Wolffsohn

  • Issue: September 1984
  • Designer: Z. Narkiss
  • Stamp size: 25.7 x 40 mm
  • Plate no.: 91
  • Sheet of 15 stamps Tabs: 5
  • Printers: Government Printers
  • Method of printing: Photogravure

David Wolffsohn, a friend and the successor of Dr. Theodor Herzl, founder of the Zionist movement and conceiver of a Jewish state, was the second president of the Zionist Organization and one of the pioneers who paved the way for the Jewish state.

Born in 1856 in Lithuania, he grew up in a family imbued with Jewish tradition and scholarship. Later in his youth he lived in the home of David Gordon, editor of "Hamagid" and supporter of "Hibbat Zion" (forerunner of the Zionist movement) and 6f the upbuilding of the Land of Israel.

In 1888 he moved to Cologne (Germany) where, in the Jewish community there, he soon became known as the young "eastern-European Jew" and in 1892 he made his public debut. On the occasion of Hanukkah the community organized an exchange of views on the Hasmonaeans, in the course of which Wolffsohn courageously and fervently defended the comparison between the Hasmonaean uprising and the revelation of Jewish national awakening in modern times. He excited his listeners and after that never stopped being involved in public activities.

When, in 1895, he heard that a young doctor of law in Vienna had written a thesis called "The Jewish State", he was keen to get hold of a copy. After reading it he said "while reading it I felt transformed". In 1896 Wolffsohn decided to travel to Vienna to meet Dr. Theodor Herzl, the author. He was deeply impressed by his personality and convinced that his intentions were serious. He soon became a devoted supporter of Dr. Herzl and willingly took upon himself the task of organizing the First Zionist Congress in Basel, in 1 897. It was Wolffsohn who presented the Zionist movement with its flag and who gave the name "Shekel" to the levy which was to be paid regularly by every Zionist. Due to his efforts, the financial institution of the Zionist movement the "Jewish Settlement Bank" -, which he was also called upon to manage, was established.

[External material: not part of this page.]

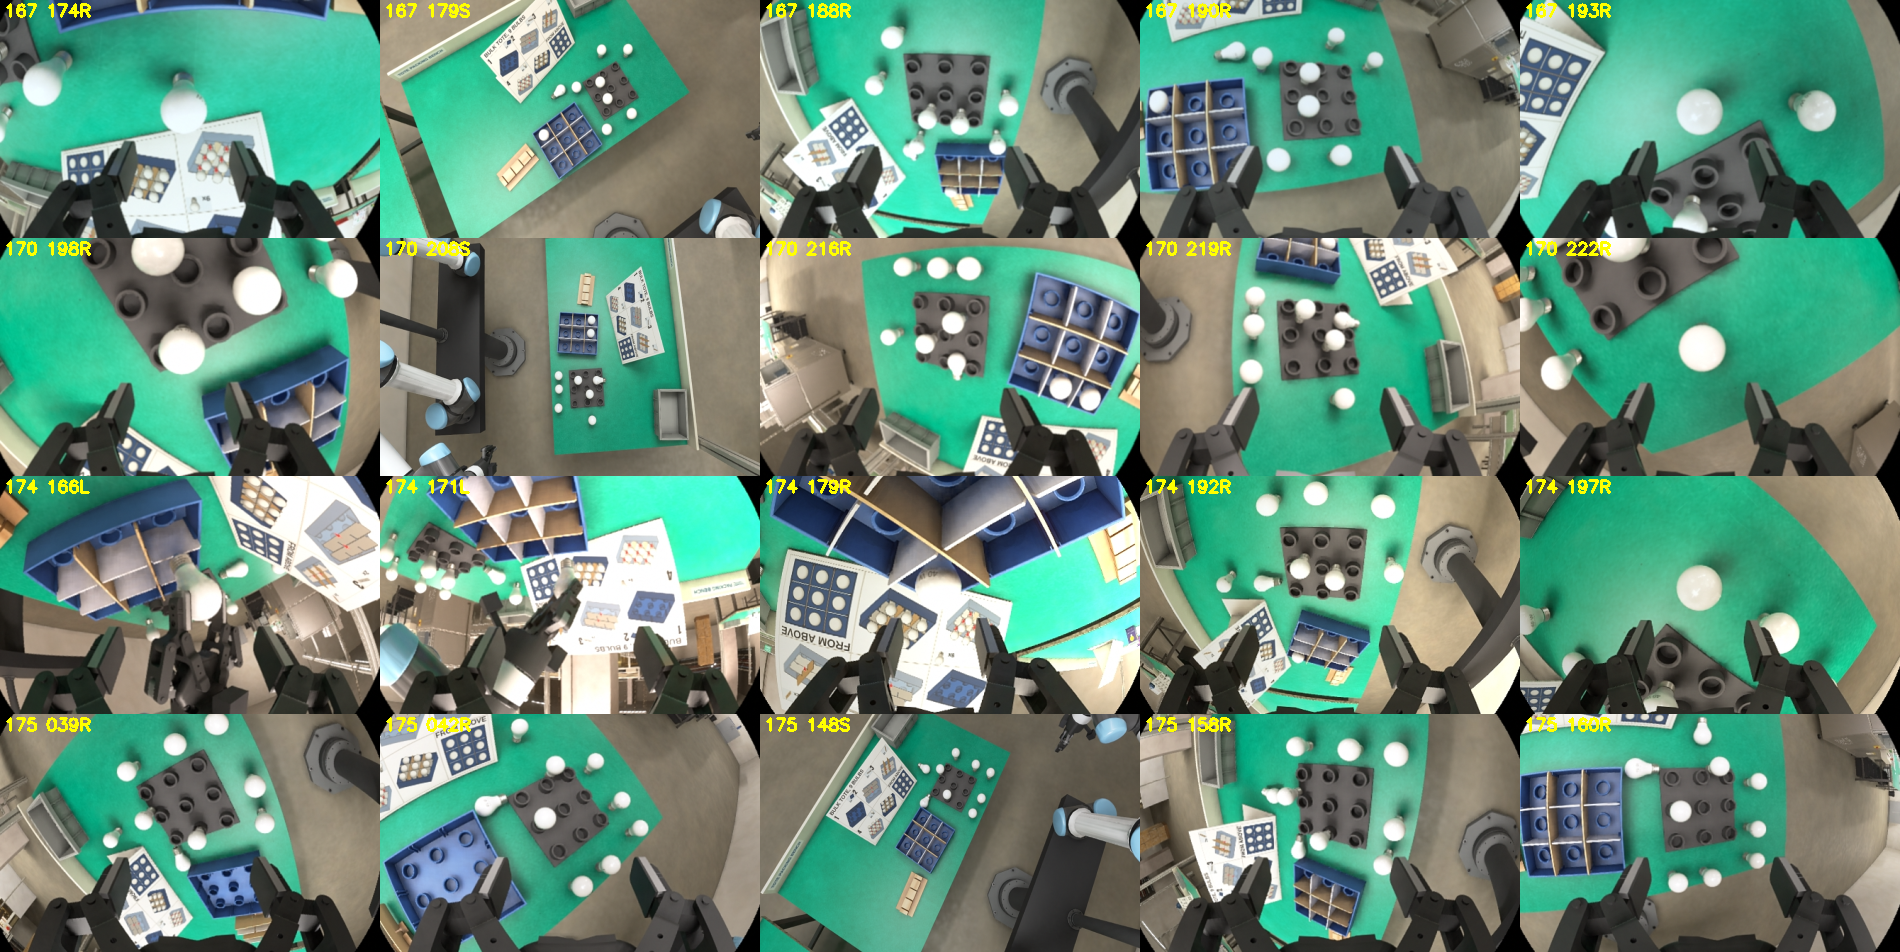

Herzl's sudden death left the Zionist political leadership destitute and without a successor to him, plunging the movement into a serious crisis. When it became clear that Max Nordau had definitely declined the offer to take over Herzl's position, the presidency of the Zionist Organization was proposed to David Wolffsohn, who was known, as a practical man and believed to be capable of organizing the movement. But Wolffsohn showed no eagerness to take over the leadership, believing that he was lacking in the qualities necessary to become Herzl's successor. Moreover, he never aimed at exercising authority but by and by he gave in to the entreaties emphasising, however, that while it seemed necessary to fill in the vacancy "we shall never again have a second Herzl". At the seventh Zionist congress in Basel, he was elected first as chairman of the executive council and later as president of the organization.

Wolffsohn performed his task ideally. He untiringly fostered the Zionist organization, enlarged its membership and sought the collaboration of other Jewish organizations. During his six-year term of office he succeeded in shaping the Zionist movement into a firm, ramified and consolidated organization. He initiated a significant turning point in Zionist history, politically, when, in the course of the general debate at the seventh Zionist congress, he announced that, as result of a majority vote by the executive a committee of the "Jewish Settlement Bank" (which he happened to manage) the bank's activities would be exclusively limited to the Land of Israel. This meaningful change of statutes left no doubt that the Zionist idea could be realized nowhere but in Eretz Israel.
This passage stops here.